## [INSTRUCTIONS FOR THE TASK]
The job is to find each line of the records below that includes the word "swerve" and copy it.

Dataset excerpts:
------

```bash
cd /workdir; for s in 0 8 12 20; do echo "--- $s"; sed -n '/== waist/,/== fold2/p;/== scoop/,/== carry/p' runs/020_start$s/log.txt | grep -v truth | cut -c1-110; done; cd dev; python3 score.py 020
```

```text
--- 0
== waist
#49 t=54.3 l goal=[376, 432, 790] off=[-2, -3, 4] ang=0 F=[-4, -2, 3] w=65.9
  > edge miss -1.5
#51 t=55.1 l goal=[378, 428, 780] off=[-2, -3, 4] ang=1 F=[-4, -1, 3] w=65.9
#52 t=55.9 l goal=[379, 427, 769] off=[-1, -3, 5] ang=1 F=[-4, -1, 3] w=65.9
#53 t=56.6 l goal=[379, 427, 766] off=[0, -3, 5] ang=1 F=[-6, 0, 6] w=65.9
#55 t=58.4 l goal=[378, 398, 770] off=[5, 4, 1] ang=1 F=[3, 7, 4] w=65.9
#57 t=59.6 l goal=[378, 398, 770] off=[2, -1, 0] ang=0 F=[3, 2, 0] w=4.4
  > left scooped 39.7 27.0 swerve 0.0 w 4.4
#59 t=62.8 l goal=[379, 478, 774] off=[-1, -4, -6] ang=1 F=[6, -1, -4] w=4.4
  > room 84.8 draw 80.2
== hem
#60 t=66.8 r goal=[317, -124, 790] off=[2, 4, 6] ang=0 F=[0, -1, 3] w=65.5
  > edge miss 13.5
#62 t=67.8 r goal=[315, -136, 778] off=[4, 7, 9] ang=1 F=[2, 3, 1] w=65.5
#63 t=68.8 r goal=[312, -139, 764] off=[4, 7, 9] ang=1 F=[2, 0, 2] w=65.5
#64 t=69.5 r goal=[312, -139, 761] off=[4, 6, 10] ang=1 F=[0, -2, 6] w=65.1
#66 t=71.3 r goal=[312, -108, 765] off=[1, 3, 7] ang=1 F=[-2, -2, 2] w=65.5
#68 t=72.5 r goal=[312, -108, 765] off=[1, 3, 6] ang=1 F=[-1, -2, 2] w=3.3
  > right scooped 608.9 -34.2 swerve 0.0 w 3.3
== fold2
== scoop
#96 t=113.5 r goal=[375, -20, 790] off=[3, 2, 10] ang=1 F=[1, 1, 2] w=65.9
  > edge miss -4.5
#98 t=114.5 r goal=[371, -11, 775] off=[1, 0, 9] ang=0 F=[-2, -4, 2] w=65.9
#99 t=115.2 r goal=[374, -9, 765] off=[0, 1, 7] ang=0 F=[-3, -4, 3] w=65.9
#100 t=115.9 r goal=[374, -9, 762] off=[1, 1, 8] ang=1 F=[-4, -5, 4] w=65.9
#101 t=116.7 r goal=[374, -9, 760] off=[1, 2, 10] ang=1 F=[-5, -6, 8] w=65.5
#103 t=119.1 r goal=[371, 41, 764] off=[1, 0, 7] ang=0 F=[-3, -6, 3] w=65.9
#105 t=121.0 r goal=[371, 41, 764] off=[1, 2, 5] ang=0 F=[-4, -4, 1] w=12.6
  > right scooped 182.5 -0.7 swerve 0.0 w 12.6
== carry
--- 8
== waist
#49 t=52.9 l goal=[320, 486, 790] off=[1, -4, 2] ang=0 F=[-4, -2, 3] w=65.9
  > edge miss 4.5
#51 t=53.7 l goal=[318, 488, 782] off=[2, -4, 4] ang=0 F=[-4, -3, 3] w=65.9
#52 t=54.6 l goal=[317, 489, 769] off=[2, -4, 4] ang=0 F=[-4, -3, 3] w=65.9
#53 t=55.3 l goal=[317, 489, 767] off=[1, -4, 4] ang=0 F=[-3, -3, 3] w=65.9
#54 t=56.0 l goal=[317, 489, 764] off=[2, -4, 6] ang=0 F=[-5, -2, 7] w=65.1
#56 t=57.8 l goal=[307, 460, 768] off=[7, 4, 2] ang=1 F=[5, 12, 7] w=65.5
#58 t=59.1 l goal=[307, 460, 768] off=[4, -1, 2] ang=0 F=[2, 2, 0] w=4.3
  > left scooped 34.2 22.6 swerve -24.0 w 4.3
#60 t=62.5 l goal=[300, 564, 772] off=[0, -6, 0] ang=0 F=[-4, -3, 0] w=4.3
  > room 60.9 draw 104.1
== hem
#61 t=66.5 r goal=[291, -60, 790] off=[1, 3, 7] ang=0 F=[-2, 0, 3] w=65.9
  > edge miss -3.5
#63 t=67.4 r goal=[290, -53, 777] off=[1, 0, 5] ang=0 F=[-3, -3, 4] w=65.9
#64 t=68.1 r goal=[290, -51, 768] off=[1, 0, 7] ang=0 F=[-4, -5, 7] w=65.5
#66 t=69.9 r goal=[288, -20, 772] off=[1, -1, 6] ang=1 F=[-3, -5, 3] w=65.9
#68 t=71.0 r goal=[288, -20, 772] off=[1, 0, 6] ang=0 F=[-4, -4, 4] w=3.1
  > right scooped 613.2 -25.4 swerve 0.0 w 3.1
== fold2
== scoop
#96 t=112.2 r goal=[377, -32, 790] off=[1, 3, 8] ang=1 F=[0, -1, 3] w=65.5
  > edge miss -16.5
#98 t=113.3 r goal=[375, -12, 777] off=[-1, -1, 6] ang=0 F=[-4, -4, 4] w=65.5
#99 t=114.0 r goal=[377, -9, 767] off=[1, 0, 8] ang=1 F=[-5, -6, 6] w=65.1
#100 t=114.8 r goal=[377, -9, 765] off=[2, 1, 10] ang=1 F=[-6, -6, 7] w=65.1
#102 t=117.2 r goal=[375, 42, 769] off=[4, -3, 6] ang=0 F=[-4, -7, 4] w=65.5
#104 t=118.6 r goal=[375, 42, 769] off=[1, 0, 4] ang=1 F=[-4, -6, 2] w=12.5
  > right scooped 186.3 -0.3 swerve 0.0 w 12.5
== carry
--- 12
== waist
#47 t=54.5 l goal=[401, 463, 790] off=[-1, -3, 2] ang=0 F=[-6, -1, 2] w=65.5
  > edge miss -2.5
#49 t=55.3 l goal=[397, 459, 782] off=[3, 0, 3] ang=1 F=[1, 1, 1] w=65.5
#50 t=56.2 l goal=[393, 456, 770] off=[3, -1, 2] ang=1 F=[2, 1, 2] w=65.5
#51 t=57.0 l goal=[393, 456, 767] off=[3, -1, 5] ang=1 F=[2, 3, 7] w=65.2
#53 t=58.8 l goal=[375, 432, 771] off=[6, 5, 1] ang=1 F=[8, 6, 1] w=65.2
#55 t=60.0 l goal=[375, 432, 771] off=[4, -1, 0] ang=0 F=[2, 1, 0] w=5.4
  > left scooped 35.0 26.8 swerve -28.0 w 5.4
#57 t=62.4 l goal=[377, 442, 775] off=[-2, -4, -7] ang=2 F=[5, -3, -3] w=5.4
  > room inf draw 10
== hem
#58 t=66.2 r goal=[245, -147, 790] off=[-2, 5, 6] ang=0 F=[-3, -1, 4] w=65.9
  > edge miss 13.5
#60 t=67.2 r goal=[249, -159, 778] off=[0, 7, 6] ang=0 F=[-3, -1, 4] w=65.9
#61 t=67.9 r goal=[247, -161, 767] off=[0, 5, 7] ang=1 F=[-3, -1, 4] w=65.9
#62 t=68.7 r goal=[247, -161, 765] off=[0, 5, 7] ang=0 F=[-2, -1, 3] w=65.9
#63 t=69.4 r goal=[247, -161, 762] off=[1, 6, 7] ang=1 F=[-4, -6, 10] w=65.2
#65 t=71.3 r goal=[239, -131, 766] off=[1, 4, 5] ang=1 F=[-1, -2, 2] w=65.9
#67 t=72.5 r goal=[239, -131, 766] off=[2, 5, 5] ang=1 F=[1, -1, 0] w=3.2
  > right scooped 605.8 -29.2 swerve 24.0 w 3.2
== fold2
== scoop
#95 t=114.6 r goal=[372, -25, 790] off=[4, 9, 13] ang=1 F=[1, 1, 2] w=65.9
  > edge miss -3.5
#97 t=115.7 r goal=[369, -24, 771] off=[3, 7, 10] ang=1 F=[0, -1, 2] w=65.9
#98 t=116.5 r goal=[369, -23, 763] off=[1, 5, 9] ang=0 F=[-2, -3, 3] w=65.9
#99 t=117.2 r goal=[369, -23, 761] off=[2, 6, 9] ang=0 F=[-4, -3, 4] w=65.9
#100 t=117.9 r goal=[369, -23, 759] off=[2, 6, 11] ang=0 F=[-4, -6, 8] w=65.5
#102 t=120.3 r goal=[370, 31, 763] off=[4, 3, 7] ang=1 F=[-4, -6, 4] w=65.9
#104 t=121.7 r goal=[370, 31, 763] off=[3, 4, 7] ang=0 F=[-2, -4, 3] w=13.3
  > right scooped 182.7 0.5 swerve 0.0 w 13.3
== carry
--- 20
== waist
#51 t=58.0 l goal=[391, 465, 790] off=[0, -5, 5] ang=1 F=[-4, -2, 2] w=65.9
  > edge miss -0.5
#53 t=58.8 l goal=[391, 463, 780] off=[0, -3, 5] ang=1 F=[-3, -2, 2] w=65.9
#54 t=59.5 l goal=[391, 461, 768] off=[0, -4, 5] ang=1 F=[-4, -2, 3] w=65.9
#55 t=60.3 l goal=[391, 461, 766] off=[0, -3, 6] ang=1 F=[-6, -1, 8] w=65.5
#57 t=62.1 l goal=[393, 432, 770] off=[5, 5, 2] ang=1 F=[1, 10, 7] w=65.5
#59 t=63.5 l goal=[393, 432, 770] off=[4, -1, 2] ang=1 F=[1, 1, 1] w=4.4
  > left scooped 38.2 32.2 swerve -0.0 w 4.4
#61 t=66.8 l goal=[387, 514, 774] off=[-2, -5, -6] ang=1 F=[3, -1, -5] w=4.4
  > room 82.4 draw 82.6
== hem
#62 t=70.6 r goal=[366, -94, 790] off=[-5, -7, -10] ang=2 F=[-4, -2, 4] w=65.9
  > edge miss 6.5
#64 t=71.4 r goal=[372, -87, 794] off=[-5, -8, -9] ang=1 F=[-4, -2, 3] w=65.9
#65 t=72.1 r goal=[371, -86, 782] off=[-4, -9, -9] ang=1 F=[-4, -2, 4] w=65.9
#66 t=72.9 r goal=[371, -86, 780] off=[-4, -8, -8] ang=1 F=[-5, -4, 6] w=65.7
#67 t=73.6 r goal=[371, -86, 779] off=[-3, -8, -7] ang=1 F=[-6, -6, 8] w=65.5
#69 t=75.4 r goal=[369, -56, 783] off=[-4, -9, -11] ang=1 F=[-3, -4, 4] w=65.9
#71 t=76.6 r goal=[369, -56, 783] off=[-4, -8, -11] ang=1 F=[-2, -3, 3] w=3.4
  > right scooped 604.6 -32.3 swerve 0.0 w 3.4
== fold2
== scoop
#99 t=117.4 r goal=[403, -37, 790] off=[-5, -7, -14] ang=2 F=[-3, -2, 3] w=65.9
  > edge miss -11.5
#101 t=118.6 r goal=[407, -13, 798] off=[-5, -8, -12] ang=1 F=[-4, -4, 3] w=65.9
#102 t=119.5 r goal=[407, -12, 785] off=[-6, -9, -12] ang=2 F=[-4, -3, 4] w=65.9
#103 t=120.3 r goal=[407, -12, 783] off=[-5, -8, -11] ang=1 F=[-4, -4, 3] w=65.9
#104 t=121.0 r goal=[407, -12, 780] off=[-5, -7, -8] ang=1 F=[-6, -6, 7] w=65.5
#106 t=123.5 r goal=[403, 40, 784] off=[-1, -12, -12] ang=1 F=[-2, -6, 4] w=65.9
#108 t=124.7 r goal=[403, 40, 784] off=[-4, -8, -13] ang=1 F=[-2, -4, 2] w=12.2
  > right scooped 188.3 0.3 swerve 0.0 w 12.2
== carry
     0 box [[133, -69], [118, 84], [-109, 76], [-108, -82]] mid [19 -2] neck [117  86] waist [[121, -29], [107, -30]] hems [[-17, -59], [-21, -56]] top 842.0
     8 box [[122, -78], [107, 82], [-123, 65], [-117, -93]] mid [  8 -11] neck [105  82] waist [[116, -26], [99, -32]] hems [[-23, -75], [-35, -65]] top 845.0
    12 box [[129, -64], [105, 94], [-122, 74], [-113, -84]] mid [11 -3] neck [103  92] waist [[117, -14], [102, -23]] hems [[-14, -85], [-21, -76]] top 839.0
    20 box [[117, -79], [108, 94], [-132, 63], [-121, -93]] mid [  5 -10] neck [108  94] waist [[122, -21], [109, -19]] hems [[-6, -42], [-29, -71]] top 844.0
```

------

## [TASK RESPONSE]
  > left scooped 39.7 27.0 swerve 0.0 w 4.4
  > right scooped 608.9 -34.2 swerve 0.0 w 3.3
  > right scooped 182.5 -0.7 swerve 0.0 w 12.6
  > left scooped 34.2 22.6 swerve -24.0 w 4.3
  > right scooped 613.2 -25.4 swerve 0.0 w 3.1
  > right scooped 186.3 -0.3 swerve 0.0 w 12.5
  > left scooped 35.0 26.8 swerve -28.0 w 5.4
  > right scooped 605.8 -29.2 swerve 24.0 w 3.2
  > right scooped 182.7 0.5 swerve 0.0 w 13.3
  > left scooped 38.2 32.2 swerve -0.0 w 4.4
  > right scooped 604.6 -32.3 swerve 0.0 w 3.4
  > right scooped 188.3 0.3 swerve 0.0 w 12.2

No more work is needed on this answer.